Reste que dans un contexte de grande précarité économique, il est difficile pour un chercheur bien formé, mais privé de crédits, de résister aux fonds colossaux mis à la disposition par Monsanto, Syngenta, mais aussi l’USAID, ou encore l’Alliance pour une révolution verte en Afrique (AGRA), pour faire de la recherche sur des variétés de mil, de sorgho ou de maïs transgéniques. « Après la corruption idéologique de nos dirigeants vient la corruption financière de nos chercheurs », dénonce Assétou Samaké ».

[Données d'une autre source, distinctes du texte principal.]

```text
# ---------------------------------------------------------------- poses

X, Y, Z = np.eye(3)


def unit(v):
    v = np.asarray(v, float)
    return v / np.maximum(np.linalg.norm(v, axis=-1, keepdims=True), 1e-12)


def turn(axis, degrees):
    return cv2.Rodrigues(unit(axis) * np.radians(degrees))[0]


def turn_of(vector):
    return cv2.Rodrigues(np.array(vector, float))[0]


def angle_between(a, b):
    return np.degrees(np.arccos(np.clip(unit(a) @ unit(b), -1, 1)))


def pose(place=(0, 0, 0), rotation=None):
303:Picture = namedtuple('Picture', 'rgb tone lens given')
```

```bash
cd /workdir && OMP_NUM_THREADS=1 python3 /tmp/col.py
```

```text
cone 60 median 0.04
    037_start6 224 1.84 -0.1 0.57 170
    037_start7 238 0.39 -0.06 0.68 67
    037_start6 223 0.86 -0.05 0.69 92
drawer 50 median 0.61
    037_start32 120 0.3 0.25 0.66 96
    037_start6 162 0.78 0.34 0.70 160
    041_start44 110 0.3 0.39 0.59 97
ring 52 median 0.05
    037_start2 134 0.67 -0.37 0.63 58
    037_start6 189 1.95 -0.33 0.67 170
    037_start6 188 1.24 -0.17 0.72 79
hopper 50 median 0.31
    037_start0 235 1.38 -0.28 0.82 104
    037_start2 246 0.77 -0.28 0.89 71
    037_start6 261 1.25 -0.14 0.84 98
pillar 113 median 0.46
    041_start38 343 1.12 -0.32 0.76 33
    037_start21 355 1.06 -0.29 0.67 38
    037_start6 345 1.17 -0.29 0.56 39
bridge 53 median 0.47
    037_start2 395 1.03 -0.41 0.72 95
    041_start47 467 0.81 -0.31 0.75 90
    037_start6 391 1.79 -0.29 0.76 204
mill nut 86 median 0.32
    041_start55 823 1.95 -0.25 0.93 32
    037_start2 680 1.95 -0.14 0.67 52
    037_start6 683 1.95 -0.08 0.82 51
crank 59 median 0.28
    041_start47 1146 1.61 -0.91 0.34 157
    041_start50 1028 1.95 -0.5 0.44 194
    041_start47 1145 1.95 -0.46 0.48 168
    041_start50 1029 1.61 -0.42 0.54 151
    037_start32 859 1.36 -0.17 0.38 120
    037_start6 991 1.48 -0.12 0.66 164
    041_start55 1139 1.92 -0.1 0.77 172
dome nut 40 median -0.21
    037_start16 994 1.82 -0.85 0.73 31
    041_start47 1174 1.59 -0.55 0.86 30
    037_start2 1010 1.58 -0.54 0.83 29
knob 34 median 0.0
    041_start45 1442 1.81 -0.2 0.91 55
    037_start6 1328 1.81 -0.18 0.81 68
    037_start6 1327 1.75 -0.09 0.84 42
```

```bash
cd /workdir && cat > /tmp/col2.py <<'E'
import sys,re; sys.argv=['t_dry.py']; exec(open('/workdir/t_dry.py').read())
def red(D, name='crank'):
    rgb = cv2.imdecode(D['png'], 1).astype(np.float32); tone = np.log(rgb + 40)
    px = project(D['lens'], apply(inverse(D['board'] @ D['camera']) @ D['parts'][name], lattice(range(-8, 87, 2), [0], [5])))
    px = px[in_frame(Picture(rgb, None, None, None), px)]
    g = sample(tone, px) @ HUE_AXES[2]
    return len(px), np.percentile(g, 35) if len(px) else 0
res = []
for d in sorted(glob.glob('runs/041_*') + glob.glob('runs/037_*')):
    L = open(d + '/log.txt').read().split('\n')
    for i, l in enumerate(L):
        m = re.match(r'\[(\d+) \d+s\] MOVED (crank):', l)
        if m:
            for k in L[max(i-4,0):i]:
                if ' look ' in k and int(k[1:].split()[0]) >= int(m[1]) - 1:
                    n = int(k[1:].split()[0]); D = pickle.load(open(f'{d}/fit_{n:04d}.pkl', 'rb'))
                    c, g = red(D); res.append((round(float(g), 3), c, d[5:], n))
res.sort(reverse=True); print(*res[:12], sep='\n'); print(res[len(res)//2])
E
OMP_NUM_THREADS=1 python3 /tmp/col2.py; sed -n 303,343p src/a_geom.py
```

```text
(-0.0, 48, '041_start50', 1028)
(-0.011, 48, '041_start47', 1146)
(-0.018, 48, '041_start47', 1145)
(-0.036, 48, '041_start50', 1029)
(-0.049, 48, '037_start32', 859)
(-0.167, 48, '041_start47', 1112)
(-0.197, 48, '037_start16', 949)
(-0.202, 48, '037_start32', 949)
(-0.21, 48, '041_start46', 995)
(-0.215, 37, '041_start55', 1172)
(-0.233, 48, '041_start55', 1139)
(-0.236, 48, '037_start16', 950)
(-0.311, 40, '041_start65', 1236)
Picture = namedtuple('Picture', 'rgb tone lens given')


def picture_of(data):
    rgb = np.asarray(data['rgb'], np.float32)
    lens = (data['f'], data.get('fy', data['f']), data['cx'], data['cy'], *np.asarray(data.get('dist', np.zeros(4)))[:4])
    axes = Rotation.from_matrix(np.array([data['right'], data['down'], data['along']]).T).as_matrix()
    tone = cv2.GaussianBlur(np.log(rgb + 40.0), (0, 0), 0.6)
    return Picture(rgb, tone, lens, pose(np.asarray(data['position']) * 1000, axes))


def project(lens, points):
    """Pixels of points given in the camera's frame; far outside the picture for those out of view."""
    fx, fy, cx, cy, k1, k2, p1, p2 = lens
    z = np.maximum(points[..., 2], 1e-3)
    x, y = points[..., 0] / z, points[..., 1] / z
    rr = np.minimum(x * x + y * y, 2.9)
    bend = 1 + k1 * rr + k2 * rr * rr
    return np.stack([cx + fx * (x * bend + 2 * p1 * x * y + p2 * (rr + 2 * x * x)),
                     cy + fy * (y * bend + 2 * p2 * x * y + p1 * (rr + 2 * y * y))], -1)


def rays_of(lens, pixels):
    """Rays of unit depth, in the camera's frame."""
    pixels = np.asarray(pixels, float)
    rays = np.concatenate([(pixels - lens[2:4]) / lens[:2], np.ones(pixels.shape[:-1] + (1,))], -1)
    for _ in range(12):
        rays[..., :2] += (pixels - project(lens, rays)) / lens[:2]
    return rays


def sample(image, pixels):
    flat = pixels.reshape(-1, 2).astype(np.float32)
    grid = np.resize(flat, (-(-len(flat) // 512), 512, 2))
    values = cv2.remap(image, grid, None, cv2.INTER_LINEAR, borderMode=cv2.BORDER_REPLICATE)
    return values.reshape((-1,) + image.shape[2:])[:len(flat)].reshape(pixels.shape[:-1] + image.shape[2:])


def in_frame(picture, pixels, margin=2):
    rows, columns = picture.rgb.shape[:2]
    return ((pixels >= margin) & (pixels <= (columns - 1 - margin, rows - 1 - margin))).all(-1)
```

Elle évoque avec un brin de nostalgie la situation qui prévalait dans les années 60-70. Les Etats africains misaient alors sur l’autosuffisance alimentaire et une valorisation des ressources génétiques nationales. « Nous disposions alors de structures de recherches dignes de ce nom, qui avaient été nationalisées après les indépendances, explique-t-elle. La recherche agricole nationale a obtenu des résultats intéressants dans l’amélioration de nos semences locales, adaptées à notre contexte ». Puis vint le temps des ajustements structurels du FMI et de la Banque mondiale, avec des coupes importantes dans le budget de la recherche ; et une réorientation des politiques agricoles. « On n’a plus alors parlé d’autosuffisance alimentaire, mais de sécurité alimentaire, en clair, on nous a dit : « Mangez ce qu’on vous apporte et taisez-vous ! Ne demandez pas d’où viennent les semences, nous nous occupons de tout ».

Pour cette scientifique brillante, le fait que l’Afrique perde de plus en plus le contrôle de ses programmes de recherche scientifique, de ses ressources génétiques, de ses semences, de ses choix même en matière d’alimentation, représente une douleur, une catastrophe. Elle tente d’en savoir le plus possible sur ce qui se concocte dans les laboratoires pour modifier génétiquement de variétés africaines dont les semences devront être rachetées chaque année au prix fort par les paysans. « Nous avons beaucoup de peine à obtenir les informations sur ce qui se trame dans les laboratoires de recherche, regrette-t-elle. Nous devons recouper les témoignages de paysans, de chercheurs. ».

C’est ainsi qu’elle a appris l’existence d’un sorgho génétiquement modifié développé par Syngenta en Suisse, avant d’être expérimenté en Afrique du Sud. Ou encore de niébé, qui fait l’objet d’expérimentations dans des laboratoires au Burkina Faso, pays devenu lui-même un véritable laboratoire pour toutes sortes d’expériences transgéniques, et ce dans l’opacité la plus totale. « Les tests sur les OGM sont cachés dans nos pays, parce que leurs promoteurs savent qu’il y a de la résistance », conclut-elle, bien décidée à tout faire pour accroître cette résistance.